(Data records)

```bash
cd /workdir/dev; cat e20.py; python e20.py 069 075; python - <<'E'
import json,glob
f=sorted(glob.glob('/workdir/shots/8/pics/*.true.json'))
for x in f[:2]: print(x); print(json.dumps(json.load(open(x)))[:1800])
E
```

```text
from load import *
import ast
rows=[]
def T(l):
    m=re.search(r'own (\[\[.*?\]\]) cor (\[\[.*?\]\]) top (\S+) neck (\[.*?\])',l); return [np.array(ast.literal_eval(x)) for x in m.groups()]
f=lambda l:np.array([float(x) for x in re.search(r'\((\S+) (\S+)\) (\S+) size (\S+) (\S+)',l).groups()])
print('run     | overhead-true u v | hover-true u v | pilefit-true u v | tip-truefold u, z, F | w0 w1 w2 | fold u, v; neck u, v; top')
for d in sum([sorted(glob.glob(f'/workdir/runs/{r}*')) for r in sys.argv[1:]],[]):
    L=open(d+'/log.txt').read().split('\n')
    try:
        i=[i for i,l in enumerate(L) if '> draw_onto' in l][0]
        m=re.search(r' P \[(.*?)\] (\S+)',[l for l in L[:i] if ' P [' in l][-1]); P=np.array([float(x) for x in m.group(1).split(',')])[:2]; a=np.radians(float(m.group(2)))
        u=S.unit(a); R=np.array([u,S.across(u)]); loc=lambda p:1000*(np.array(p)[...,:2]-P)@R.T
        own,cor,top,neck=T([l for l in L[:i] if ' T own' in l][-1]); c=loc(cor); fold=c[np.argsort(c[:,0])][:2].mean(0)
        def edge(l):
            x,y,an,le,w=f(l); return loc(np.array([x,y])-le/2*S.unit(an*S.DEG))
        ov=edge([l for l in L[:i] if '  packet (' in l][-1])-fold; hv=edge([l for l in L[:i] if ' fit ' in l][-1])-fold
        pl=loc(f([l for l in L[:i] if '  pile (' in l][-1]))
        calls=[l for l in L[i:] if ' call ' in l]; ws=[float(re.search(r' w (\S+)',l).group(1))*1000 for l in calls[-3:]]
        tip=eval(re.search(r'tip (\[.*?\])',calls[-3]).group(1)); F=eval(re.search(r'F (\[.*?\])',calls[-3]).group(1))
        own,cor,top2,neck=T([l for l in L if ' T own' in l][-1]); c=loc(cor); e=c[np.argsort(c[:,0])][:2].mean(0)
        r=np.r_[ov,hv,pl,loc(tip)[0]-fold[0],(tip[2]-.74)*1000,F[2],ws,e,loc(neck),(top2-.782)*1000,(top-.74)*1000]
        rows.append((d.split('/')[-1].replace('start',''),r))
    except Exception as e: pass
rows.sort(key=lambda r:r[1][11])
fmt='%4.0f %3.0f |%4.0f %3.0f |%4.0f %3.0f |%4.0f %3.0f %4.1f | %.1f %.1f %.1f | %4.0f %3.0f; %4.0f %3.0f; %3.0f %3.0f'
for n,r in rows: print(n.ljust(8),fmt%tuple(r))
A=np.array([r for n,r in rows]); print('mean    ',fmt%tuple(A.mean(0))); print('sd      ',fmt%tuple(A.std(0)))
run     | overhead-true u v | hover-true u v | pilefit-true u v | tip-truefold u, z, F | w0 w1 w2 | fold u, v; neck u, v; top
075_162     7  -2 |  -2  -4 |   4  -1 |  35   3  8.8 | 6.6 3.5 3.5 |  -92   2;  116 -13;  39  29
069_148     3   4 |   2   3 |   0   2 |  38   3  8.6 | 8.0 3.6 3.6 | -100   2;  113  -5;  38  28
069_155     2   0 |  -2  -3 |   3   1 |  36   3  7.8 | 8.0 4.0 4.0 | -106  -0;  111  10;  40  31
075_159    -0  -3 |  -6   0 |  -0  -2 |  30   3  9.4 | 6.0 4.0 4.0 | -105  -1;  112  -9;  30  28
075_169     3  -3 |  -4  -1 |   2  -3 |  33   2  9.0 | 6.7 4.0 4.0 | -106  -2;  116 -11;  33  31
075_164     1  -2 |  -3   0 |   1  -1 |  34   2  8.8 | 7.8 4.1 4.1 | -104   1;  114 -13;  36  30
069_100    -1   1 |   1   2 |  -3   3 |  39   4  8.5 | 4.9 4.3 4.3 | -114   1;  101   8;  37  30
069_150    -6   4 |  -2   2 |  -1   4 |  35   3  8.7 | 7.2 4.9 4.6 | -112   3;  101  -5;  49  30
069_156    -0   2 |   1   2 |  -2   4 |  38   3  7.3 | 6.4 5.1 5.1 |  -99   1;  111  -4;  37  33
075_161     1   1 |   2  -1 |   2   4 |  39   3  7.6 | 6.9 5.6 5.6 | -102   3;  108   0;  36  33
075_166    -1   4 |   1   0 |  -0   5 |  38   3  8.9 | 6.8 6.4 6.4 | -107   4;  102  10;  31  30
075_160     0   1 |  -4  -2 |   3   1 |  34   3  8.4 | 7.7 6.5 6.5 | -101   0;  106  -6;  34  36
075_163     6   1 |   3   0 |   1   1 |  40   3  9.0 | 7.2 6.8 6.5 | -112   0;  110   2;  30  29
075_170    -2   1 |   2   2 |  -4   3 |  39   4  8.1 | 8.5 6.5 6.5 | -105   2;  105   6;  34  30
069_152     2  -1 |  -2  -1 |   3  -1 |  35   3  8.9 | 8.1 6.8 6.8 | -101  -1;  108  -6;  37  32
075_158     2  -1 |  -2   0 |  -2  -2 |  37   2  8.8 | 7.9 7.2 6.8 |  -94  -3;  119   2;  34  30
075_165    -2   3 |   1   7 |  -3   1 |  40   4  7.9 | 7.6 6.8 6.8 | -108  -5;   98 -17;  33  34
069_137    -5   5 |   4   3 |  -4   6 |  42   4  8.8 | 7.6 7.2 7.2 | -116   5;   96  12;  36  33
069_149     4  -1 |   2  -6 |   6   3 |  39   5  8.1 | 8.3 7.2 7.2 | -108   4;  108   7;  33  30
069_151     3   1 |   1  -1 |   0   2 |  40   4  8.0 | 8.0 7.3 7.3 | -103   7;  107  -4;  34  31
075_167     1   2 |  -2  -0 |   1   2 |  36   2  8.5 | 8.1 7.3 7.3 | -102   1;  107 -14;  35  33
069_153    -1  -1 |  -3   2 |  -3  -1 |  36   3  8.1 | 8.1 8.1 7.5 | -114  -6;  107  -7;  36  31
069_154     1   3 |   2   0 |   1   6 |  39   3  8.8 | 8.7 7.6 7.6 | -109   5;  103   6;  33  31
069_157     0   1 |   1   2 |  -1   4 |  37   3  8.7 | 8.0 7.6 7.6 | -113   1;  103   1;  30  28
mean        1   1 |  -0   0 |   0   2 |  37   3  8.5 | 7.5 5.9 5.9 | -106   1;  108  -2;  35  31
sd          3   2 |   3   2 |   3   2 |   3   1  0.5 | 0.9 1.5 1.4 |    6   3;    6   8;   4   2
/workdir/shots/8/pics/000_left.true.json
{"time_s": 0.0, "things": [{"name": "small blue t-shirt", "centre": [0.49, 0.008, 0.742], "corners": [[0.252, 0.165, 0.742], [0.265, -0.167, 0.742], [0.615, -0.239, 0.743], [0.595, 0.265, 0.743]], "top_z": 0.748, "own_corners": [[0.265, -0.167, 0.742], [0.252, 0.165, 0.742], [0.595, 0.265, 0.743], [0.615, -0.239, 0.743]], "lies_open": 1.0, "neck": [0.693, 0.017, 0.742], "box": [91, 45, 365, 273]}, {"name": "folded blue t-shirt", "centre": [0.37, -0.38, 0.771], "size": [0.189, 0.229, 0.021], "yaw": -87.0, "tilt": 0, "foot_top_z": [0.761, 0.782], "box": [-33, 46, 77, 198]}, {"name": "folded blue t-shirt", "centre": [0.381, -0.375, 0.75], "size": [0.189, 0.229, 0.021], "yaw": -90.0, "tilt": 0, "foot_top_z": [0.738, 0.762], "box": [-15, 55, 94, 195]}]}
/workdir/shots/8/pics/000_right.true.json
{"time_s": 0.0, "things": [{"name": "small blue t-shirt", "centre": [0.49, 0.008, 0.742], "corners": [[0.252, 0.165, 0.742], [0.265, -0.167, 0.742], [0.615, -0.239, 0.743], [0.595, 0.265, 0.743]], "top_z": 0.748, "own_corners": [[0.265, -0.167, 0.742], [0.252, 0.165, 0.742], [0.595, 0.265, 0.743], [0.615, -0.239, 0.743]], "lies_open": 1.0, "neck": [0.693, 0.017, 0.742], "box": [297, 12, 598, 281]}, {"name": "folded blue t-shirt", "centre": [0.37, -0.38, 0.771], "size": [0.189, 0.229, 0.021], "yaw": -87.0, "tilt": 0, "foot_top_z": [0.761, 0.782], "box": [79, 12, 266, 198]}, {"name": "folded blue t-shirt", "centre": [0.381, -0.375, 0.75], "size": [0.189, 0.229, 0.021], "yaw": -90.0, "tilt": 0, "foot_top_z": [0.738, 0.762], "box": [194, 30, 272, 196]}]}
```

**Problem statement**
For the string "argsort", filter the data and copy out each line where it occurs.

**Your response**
        own,cor,top,neck=T([l for l in L[:i] if ' T own' in l][-1]); c=loc(cor); fold=c[np.argsort(c[:,0])][:2].mean(0)
        own,cor,top2,neck=T([l for l in L if ' T own' in l][-1]); c=loc(cor); e=c[np.argsort(c[:,0])][:2].mean(0)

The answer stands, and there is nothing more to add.